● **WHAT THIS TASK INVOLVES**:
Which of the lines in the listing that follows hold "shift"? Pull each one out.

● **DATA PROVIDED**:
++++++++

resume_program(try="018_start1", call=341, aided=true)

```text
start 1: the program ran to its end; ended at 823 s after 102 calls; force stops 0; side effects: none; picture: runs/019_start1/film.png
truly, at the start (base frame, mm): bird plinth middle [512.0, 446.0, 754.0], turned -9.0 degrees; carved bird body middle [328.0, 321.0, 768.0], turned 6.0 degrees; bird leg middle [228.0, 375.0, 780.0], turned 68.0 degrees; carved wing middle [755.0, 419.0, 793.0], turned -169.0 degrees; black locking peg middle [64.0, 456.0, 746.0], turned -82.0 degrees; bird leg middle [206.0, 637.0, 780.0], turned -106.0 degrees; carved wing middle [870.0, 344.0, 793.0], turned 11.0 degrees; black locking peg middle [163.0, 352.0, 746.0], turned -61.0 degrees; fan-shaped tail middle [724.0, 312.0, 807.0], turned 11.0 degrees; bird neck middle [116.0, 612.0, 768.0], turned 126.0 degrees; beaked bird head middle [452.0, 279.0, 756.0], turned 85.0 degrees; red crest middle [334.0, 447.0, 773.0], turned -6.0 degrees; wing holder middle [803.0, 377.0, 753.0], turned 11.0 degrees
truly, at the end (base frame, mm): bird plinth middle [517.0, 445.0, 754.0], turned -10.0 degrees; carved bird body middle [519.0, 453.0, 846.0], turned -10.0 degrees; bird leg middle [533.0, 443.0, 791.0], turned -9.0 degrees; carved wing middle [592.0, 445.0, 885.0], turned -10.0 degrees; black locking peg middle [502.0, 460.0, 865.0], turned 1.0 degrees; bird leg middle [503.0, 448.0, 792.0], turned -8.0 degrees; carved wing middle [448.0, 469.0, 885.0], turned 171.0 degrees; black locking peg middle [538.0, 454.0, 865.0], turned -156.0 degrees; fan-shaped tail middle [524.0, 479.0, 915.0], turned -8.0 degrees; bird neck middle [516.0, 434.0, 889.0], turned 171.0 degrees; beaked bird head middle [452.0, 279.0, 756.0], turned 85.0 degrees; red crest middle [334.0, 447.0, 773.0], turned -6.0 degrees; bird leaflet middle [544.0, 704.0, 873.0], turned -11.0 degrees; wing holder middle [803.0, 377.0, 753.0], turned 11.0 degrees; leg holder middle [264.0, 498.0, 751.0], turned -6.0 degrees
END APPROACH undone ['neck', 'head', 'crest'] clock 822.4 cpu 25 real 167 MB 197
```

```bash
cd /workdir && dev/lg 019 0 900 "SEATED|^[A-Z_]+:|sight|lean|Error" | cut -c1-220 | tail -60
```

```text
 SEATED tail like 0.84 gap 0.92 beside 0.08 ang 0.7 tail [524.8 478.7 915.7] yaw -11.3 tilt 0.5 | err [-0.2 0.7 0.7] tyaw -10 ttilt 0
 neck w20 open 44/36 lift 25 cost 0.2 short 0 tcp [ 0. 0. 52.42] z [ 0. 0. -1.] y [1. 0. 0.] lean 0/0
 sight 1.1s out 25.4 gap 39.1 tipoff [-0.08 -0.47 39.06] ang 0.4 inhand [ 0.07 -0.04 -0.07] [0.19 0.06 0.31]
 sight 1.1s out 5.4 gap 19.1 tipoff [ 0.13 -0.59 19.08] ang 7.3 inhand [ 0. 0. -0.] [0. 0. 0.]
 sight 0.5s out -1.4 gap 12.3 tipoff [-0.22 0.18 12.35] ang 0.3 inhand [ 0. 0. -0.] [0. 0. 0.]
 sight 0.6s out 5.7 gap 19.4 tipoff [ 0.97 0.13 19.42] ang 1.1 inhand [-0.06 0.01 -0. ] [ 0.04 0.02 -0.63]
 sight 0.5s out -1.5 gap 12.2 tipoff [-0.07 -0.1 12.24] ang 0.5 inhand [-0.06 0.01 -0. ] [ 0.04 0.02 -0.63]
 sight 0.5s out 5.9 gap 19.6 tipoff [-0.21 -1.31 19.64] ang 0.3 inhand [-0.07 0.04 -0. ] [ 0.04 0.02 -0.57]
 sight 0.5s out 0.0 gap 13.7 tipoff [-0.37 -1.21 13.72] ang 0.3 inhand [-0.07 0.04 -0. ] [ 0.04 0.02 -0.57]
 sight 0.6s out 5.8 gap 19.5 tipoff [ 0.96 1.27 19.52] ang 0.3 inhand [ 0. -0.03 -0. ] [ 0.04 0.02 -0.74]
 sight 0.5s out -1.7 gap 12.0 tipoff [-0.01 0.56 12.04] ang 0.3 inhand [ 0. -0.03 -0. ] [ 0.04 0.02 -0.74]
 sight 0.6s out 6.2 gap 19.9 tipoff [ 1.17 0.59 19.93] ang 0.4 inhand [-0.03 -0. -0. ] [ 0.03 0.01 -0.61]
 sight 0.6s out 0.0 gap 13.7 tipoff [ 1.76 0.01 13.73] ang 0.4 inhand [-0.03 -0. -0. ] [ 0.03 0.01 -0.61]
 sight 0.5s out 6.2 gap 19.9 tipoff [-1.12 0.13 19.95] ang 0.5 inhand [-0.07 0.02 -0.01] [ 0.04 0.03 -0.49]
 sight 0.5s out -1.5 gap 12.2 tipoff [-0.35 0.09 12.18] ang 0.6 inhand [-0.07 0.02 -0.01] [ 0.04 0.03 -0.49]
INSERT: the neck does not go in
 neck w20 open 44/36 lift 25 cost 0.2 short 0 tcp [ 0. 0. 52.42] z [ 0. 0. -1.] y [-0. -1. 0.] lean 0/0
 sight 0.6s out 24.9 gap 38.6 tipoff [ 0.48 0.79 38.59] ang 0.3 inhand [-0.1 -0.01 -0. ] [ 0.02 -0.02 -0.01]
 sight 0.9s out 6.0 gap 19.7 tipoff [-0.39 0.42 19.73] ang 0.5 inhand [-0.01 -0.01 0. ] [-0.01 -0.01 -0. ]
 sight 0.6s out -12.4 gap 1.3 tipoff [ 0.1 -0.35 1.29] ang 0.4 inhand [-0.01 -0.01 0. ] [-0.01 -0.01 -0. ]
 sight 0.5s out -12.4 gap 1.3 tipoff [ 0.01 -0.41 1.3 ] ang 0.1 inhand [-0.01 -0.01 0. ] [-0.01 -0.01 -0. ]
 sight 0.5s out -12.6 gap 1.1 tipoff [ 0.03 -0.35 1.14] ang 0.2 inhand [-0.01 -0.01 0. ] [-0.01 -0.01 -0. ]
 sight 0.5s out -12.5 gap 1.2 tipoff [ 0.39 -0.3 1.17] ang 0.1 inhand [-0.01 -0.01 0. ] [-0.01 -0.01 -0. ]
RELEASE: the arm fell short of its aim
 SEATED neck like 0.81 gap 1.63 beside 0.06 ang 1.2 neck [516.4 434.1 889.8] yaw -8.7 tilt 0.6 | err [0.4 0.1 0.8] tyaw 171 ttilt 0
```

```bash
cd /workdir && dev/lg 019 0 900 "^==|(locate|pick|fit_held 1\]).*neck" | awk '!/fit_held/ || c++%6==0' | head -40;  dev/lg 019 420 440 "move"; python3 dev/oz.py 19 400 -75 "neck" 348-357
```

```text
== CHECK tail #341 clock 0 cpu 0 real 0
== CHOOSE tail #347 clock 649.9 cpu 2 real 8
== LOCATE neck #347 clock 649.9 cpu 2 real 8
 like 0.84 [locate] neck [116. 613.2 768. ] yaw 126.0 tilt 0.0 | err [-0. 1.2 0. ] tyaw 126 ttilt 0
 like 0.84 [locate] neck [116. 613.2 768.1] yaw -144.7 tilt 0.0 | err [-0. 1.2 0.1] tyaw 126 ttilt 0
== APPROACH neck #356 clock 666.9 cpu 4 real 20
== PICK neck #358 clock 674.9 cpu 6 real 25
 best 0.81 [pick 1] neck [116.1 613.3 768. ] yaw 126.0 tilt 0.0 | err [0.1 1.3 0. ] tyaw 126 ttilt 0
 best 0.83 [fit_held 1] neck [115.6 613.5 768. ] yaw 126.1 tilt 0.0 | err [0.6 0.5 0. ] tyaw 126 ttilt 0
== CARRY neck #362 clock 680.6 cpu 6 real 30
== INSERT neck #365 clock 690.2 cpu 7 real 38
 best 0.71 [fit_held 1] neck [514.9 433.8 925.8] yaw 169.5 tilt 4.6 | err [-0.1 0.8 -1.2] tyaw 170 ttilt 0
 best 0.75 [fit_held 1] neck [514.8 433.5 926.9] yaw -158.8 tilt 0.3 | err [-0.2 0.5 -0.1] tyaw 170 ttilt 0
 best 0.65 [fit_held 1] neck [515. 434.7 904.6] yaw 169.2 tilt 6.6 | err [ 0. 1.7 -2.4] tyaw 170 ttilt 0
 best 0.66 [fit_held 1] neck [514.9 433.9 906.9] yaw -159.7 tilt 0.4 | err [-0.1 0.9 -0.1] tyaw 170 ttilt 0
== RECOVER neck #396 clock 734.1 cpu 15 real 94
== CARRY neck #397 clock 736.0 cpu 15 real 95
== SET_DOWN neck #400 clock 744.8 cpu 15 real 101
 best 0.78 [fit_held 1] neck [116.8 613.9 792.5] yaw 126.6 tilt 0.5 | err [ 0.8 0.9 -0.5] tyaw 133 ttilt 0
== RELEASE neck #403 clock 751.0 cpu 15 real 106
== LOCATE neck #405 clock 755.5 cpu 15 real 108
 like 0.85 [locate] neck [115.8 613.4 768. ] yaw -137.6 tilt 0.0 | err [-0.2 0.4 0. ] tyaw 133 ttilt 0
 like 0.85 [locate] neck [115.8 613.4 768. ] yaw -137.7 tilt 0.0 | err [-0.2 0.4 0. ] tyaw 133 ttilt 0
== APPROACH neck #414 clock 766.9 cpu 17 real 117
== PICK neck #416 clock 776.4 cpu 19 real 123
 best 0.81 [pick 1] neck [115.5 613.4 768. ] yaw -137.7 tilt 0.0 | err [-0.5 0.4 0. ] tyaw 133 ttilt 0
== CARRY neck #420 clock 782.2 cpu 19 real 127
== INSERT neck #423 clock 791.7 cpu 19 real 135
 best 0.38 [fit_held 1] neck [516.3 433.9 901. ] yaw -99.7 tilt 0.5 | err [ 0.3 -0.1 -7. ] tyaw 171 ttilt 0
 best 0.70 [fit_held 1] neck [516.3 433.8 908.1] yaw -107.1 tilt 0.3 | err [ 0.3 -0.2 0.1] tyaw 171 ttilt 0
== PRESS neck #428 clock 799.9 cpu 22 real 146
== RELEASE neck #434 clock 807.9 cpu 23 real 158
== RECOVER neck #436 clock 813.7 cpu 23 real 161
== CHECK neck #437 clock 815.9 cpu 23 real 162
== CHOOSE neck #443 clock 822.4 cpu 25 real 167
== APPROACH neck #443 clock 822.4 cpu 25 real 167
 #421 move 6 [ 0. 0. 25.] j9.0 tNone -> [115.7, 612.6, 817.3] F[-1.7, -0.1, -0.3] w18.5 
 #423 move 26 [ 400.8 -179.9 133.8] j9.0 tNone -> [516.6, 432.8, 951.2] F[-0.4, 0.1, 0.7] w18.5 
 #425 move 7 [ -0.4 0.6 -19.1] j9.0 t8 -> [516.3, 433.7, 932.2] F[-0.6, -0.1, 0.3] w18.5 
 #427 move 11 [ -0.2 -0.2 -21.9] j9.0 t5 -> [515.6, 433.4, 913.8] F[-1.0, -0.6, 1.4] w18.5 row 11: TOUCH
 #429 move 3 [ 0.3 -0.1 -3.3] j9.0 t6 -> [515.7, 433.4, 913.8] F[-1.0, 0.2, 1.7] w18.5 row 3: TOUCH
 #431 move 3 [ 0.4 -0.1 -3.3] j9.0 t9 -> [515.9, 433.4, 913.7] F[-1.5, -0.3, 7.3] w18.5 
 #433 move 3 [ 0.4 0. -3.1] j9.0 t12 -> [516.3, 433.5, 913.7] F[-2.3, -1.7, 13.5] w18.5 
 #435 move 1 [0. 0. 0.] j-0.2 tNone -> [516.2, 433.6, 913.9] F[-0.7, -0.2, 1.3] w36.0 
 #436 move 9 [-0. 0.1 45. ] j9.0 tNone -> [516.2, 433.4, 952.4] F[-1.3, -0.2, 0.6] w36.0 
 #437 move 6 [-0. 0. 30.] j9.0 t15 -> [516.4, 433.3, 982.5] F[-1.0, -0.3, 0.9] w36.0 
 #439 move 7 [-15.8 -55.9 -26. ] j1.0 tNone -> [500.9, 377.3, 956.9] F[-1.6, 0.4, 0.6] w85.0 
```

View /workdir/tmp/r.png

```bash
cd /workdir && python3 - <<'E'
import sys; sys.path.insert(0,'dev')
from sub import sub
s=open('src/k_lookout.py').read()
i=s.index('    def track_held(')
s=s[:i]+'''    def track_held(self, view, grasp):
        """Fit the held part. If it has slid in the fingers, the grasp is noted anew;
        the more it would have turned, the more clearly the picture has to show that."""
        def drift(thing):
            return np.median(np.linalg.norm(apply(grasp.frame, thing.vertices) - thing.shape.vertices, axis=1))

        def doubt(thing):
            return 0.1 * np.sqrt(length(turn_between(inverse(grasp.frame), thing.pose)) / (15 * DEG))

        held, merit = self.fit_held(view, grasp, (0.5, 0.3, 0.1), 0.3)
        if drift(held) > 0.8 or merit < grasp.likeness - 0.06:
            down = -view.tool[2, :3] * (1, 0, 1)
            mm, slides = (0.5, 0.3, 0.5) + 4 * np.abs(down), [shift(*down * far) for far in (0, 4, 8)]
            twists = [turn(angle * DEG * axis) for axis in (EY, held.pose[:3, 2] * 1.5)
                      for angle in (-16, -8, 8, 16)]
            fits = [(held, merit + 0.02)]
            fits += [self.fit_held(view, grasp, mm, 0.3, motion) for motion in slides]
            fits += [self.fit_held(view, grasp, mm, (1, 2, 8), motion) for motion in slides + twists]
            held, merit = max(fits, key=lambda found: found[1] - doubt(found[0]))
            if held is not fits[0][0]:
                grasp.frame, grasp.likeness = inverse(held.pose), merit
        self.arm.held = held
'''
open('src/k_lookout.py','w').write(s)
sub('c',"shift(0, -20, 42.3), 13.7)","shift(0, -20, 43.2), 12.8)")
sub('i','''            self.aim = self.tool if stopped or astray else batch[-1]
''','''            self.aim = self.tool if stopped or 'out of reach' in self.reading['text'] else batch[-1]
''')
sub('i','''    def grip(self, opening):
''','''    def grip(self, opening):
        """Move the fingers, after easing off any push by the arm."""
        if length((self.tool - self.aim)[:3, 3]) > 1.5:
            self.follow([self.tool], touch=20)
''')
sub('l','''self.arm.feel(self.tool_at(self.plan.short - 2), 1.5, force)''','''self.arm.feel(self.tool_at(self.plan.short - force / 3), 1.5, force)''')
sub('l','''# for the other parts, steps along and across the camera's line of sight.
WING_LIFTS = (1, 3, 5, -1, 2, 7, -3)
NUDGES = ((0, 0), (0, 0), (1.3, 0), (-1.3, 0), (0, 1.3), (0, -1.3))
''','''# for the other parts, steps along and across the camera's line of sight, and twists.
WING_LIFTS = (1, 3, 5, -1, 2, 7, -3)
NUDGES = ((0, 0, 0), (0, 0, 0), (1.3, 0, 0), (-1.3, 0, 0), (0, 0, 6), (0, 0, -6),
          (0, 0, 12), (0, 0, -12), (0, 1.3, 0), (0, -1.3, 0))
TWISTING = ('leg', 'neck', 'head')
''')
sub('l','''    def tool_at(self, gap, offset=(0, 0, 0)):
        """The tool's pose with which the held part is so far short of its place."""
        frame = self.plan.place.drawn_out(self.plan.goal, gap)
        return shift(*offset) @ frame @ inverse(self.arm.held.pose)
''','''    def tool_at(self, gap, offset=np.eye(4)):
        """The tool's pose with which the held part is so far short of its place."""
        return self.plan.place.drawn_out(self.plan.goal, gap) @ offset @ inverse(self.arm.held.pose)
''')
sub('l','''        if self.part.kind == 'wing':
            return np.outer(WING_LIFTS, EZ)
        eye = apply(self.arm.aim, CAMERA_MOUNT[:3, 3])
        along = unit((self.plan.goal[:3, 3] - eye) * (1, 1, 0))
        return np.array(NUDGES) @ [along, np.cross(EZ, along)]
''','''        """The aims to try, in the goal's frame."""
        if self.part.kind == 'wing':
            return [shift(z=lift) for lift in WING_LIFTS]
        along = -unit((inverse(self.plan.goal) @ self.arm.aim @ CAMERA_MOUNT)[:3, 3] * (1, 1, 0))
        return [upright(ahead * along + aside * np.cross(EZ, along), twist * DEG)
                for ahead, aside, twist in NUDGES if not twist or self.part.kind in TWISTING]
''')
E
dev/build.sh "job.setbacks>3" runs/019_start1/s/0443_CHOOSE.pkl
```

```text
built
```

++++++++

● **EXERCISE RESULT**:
            mm, slides = (0.5, 0.3, 0.5) + 4 * np.abs(down), [shift(*down * far) for far in (0, 4, 8)]
sub('c',"shift(0, -20, 42.3), 13.7)","shift(0, -20, 43.2), 12.8)")
        return shift(*offset) @ frame @ inverse(self.arm.held.pose)
            return [shift(z=lift) for lift in WING_LIFTS]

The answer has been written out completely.